Well, it was just as well he didn’t have television to distract him, or so he thought. It gave him time to consider his position, and his options. Not that he needed a whole lot of time, nor did he have, on reflection, a whole lot of options. Fifteen minutes after he was left alone in the room he reached for the telephone on his bedside table, grateful that at least this appliance didn’t need twenty-four hours to be activated, and phoned his lawyer.

“Iss is Ark,” he told the receptionist, which is what the jaw would now permit him to say. “Ark Sterling.”
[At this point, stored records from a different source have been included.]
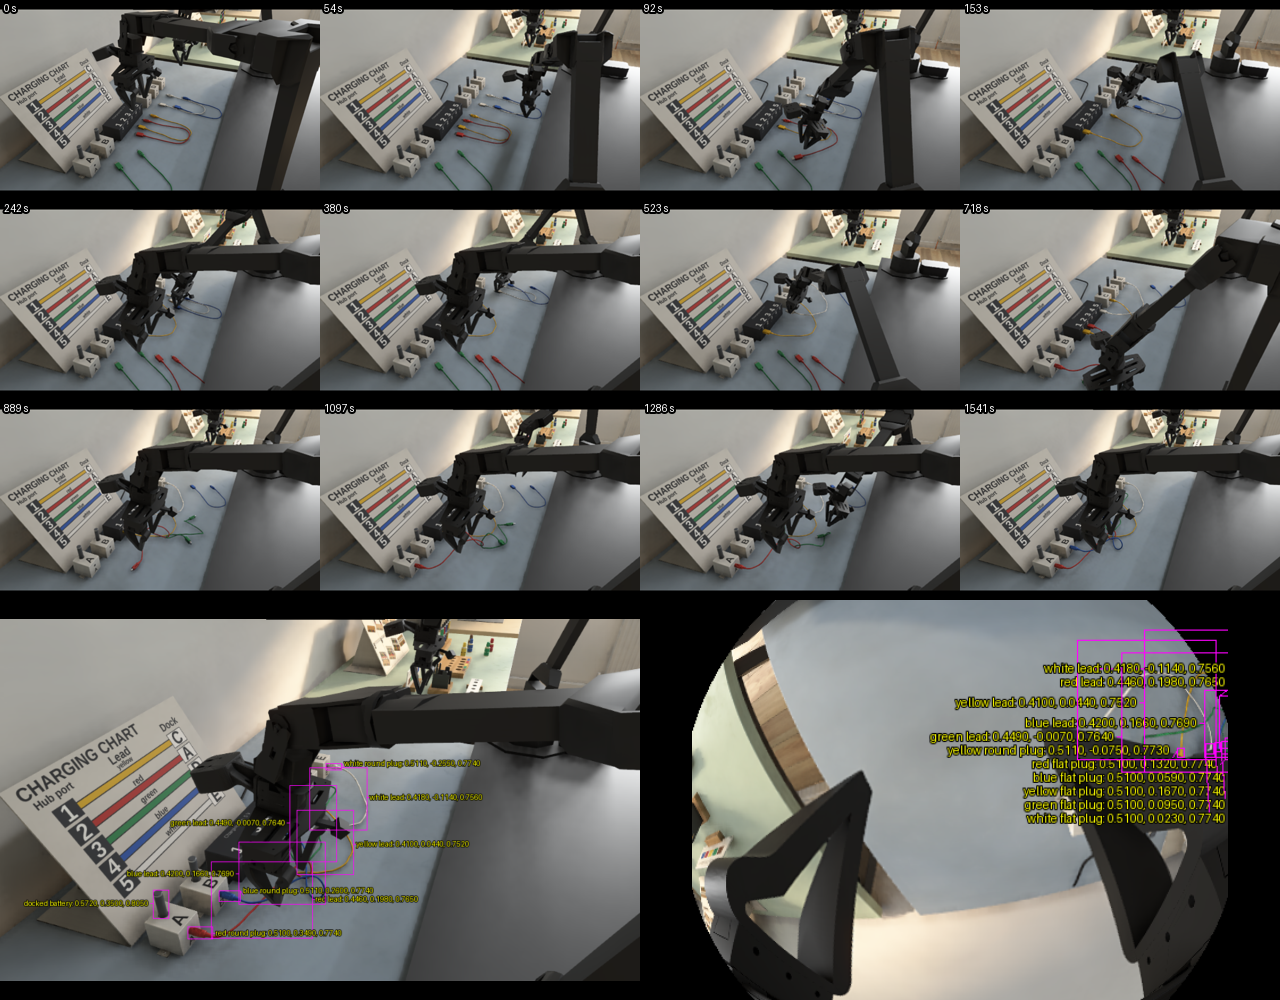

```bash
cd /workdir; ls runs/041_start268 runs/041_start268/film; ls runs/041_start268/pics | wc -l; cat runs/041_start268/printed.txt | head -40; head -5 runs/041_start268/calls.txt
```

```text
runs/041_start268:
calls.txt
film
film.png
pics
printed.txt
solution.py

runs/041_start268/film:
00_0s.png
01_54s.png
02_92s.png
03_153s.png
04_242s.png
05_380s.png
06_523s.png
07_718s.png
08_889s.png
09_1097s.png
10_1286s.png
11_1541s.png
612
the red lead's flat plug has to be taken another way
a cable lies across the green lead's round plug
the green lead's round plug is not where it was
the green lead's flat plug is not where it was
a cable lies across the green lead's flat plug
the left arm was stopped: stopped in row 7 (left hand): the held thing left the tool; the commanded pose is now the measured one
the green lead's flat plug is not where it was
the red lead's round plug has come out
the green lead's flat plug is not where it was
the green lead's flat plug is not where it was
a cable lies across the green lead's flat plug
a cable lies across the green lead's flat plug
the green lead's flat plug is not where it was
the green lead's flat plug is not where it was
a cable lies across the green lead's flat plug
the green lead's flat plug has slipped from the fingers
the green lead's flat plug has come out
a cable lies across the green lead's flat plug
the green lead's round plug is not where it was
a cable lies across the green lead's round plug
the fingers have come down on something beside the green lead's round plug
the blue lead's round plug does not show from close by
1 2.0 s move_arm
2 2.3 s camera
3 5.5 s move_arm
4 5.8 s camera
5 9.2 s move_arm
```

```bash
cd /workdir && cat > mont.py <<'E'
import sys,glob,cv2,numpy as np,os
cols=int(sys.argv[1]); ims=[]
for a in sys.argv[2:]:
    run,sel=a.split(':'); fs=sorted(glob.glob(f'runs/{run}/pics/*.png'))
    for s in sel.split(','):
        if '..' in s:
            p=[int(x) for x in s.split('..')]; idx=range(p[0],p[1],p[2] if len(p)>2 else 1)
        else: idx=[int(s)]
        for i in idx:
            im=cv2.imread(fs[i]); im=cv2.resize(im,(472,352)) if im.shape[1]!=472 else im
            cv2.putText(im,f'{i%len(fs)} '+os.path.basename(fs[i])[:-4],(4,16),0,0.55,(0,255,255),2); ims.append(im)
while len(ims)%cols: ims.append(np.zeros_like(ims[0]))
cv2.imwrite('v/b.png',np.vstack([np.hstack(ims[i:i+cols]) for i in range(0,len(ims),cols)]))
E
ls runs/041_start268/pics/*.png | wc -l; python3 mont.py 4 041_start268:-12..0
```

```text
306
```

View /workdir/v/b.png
The ensuing conversation was slow and difficult, but he did at last convince Dan Richards, his family attorney, that he needed a lawyer by his bedside, Saturday or no Saturday, before the cops arrived, as inevitably they would. Dan promised to send someone good from a firm closer at hand, but no lawyer had yet appeared when the plainclothes cop came in, unmistakable even without the badge on its leather carrier dangling from his shirt pocket. A bored, slender guy with black hair, short for a cop, grinned at Mark and said, “I’m Detective Cohan, Quentin Cohan.”

“I’ll talk,” Mark said, not entirely accurately, “en ny lawyer gets ere.”

“Oh, really.” Detective Cohan was both surprised and pleased, not having expected juice from this interview. No longer bored, he said, “Fine by me, Mr. Sterling. I got nothing but time.”

Seating himself in one of the two visitors’ chairs, Detective Cohan pulled a crossword puzzle magazine from his casual jacket pocket and amused himself for half an hour until a man who looked like central casting’s idea of a lawyer walked in. Bald head on top, black gorse around the ears. Pinstripe suit, white shirt, patterned red-and-yellow tie. Black briefcase dangling from left hand. Skinny black-framed eyeglasses that reflected the light. Watch on left wrist big enough and shiny enough to be the entire control panel on a Star Trek ship. Looking from Mark to Detective Cohan, apparently unable to sort them out, he said, “Mark Sterling?”

“Ere,” Mark said, and raised a hand.

“Eldron Gold,” the lawyer said. “The Richards firm sent me. Is this police officer arresting you?”

“Not yet,” Detective Cohan said, with a happy smile, as he stood and put away his crossword puzzles.